Cranfield Aerospace Solutions Is Converting a Conventional Britten-norman Islander Aircraft to Hydrogen Propulsion (Project Fresson)
Cranfield Aerospace Solutions is converting a conventional Britten-Norman Islander aircraft to hydrogen propulsion (Project Fresson).
Cranfield Aerospace Solutions is converting a conventional Britten-Norman Islander aircraft to hydrogen propulsion (Project Fresson). The aircraft will demonstrate the viability of hydrogen aircraft technology as a solution to aviation’s sustainability challenges.
The Hydrogen Islander Demonstrator Aircraft
The demonstrator aircraft is set to begin a test flight programme in 2024, with the view to certifying the hydrogen version of the world-famous Islander for commercial entry into service in 2026.
Having carried out baseline flight tests of G-HYUK – the unmodified Islander which will be used as the demonstrator aircraft, Cranfield Aerospace will next year use the aircraft as a flying testbed for its hydrogen fuel-cell propulsion system (HFCPS).
The demonstrator aircraft will be converted by replacing one of its two piston engines with the HFCPS, which will generate 240 kW of electrical power and produce up to 220 kW from the motor.
Rob Marsh, Director of Engineering at CAes, said:
The CAeS propulsion system design does not include batteries for transient power needs such as a go-around due to the fact that we have sized the hydrogen fuel-cell system so no battery energy storage is required and the HFCS power output is controlled directly to achieve the necessary responsiveness and stability without a buffer energy store.
The technology demonstrator is a significant step toward the production solution as the Islander’s HFCS and election propulsion unit, which includes the motor and inverter will be packaged into the nacelle in a representative way to what the 2026 product will be.
Removing the heat that a HFCS produces is one of the key challenges. CAeS’ demonstrator will have two Reaction Engine heat exchangers mounted underneath the converted nacelle, sized to reject the full amount of heat produced.
Not representative of the production solution, the design will be optimised into a smaller configuration more akin to the existing air intake for the production version.
The larger than production version heat exchangers also pose a drag issue for the demonstrator hydrogen aircraft, and as such the aircraft will house the pressurised gaseous hydrogen fuel tank inside the fuselage.
As displayed in the hydrogen Islander render, the production version will mount the hydrogen tanks externally on the underside of the aircraft’s wing.
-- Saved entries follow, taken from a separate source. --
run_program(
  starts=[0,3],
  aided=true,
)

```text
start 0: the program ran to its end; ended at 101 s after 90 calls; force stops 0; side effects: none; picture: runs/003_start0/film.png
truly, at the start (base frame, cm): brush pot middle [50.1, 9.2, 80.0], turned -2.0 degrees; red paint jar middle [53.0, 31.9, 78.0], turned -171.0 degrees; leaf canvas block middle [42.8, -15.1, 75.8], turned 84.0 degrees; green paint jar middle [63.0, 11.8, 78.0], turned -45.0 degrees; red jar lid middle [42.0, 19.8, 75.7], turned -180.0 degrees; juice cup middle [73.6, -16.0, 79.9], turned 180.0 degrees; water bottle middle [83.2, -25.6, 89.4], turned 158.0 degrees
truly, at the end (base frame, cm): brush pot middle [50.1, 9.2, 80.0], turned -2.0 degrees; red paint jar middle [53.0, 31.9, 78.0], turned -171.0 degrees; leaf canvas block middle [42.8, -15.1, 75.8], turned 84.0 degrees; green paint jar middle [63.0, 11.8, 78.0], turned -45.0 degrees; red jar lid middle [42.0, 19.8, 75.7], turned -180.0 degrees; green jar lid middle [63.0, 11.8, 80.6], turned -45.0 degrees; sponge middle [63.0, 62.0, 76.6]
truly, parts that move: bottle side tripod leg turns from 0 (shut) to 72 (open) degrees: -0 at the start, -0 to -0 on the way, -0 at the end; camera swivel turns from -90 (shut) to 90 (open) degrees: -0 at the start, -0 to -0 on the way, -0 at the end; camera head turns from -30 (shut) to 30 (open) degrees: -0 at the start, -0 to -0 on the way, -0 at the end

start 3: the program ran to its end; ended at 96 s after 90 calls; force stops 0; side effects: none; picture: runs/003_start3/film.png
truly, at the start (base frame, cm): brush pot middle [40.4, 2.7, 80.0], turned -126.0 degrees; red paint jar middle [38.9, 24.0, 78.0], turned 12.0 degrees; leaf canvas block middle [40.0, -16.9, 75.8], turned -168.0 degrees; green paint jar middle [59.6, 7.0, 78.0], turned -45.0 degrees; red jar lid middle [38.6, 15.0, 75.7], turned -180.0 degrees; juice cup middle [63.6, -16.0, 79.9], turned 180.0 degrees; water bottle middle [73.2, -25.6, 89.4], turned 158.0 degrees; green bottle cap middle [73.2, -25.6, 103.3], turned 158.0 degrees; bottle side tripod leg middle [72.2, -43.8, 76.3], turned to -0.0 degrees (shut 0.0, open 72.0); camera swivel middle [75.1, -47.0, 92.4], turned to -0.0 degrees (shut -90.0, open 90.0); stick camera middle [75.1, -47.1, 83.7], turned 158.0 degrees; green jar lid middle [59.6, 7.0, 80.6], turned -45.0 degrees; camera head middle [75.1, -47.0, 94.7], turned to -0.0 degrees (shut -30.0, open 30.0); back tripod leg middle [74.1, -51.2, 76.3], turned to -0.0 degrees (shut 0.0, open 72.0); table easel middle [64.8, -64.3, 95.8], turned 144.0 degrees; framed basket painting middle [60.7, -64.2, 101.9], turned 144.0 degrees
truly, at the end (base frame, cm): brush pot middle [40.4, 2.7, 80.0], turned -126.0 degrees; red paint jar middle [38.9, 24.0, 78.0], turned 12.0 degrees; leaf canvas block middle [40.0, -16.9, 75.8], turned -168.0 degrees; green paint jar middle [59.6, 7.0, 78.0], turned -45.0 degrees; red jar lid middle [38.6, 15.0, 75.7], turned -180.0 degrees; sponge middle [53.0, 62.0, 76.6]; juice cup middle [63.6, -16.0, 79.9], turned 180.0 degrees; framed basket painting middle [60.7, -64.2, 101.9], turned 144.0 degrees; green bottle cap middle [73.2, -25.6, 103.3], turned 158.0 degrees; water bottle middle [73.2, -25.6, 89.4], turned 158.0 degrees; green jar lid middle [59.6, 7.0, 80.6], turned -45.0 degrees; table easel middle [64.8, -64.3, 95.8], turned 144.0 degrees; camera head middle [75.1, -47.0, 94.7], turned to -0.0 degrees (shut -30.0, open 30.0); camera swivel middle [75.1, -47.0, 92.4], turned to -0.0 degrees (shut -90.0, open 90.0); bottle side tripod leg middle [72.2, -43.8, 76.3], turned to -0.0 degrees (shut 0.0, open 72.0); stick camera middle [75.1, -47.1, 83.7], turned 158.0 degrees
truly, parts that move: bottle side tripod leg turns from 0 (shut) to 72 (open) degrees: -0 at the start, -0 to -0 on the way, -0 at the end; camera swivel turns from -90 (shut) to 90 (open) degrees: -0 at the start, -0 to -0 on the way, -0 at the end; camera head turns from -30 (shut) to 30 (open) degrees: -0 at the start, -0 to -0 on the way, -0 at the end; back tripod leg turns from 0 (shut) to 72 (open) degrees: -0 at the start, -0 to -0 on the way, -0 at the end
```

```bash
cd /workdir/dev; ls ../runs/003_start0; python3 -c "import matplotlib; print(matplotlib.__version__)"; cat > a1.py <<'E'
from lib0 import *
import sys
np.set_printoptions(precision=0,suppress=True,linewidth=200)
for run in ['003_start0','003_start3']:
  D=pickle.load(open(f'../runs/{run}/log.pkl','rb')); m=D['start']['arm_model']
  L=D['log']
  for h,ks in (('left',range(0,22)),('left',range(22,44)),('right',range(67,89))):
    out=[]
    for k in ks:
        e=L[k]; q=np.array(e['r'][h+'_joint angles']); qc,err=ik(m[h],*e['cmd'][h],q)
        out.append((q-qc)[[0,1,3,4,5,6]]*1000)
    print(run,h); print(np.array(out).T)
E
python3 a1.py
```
The hydrogen Islander aircraft product will have fully optimised zero-carbon technology which will allow the aircraft to carry out many of the missions it fulfils in its conventional hydro-carbon form, and open up new opportunities for regional connectivity and super commuter services in urban areas.
The product, which will have capacity for 6-8 passengers, will carry out missions such as connecting remote communities, commuting and tourist flights can also be configured for cargo purposes.
With a 60-minute flight endurance plus a 45-minute reserve, the product hydrogen Islander has a 200km range plus reserve.
The zero-carbon version will also benefit from a noise reduction and less vibration, enhancing the passenger experience on the Islander.